- Arehalli Location in Karnataka, India Arehalli Arehalli (India)
- Coordinates: 13°02′45″N 75°48′15″E﻿ / ﻿13.04583°N 75.80417°E
- Country: India
- State: Karnataka
- District: Hassan
- Taluka: Belur

Government
- • Body: Gram panchayat

Area
- • Total: 5.1584 km^{2} (1.9917 sq mi)
- Elevation: 1,055 m (3,461 ft)

Population (2011)
- • Total: 7,467
- • Density: 1,448/km^{2} (3,749/sq mi)

Languages
- • Official: Kannada
- Time zone: UTC+5:30 (IST)
- PIN: 573101
- Vehicle registration: KA-46

= Arehalli =

 Arehalli is a village in the state of Karnataka in southern India.
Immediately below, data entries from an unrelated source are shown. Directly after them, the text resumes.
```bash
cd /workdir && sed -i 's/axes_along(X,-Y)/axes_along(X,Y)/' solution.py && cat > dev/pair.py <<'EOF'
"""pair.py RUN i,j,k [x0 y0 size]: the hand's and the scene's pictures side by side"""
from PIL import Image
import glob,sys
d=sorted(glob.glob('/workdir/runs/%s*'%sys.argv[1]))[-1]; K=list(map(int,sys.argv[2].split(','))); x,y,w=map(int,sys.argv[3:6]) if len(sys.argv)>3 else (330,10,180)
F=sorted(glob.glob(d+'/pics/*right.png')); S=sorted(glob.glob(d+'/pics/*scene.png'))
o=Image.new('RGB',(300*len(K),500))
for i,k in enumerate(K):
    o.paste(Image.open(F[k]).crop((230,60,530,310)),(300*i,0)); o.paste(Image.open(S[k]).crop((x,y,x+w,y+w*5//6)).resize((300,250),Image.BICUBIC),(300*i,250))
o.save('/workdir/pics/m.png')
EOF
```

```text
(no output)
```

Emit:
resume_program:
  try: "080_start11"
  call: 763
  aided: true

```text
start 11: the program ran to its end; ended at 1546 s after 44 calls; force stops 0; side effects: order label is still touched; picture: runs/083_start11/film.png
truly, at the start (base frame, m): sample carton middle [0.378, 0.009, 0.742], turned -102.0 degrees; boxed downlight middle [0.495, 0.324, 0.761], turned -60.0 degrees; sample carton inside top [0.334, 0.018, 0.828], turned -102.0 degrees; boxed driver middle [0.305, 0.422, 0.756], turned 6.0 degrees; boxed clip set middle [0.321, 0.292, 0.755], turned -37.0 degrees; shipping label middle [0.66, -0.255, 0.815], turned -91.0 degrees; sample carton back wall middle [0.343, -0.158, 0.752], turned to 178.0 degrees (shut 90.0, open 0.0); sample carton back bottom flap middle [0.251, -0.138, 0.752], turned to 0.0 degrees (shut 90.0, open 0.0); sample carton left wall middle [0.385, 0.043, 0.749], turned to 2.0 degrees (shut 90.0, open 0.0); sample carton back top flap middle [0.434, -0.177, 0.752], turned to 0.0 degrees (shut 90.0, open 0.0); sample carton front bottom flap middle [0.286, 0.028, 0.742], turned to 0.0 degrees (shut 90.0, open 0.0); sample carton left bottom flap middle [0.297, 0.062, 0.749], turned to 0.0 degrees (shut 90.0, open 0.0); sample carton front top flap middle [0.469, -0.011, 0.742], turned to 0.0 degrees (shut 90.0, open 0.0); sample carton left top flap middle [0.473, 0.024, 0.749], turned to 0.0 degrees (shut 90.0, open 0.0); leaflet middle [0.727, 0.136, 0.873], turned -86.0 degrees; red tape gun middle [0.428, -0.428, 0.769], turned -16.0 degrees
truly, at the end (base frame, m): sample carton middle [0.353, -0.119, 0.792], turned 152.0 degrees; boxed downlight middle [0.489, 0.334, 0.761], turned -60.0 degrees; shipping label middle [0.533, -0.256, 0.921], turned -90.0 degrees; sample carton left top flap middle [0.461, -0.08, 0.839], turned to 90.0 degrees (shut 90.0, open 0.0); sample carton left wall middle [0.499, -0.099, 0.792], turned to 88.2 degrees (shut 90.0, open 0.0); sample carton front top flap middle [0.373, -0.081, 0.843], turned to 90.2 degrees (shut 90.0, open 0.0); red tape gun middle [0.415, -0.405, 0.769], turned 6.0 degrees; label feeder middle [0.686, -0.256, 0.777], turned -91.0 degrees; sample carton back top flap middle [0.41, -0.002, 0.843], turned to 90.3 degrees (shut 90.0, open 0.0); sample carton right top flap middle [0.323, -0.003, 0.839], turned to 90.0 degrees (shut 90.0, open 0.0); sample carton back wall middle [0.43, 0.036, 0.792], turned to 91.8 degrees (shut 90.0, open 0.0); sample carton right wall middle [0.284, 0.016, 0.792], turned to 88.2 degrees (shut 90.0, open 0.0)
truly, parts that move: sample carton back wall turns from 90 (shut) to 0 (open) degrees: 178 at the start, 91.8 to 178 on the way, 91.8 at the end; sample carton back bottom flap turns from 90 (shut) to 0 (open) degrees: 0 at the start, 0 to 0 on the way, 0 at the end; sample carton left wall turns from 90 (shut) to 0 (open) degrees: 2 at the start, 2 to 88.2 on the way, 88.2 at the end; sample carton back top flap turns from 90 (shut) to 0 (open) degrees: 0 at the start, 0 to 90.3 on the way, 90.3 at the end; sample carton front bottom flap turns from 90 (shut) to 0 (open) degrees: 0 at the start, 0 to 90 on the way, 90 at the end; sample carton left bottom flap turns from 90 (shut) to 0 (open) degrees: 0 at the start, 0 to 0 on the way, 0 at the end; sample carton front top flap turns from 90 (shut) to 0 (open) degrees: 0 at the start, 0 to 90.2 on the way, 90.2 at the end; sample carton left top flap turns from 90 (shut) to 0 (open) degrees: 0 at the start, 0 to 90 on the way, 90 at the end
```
As per census 2011, the location code number of Arehalli is 615144. It is located in the Belur taluk of Hassan district in Karnataka, and is about 230 kilometres from the state capital Bangalore, and 146 kilometres from the chief port city of Mangalore. It is well connected by road through the city of Hassan. The nearest airport is Mangalore International Airport at 160 km, and the nearest major railway station is Hassan Junction railway station located at a distance of 46 km; Sakleshpura railway station is 17 km away.

==Agriculture==
Local farmers grow coffee (also known as Arehalli Coffee) on their plantation lands. Arehalli contributes 40% of coffee to Karnataka's 71% of contribution in the country's coffee production. According to Arnold Wright, who wrote a book on the state of Mysore dated 1914, Sir Basil Scott (former Chief Justice of Bombay, British India in 1914) owned a coffee plantation in Arehalli.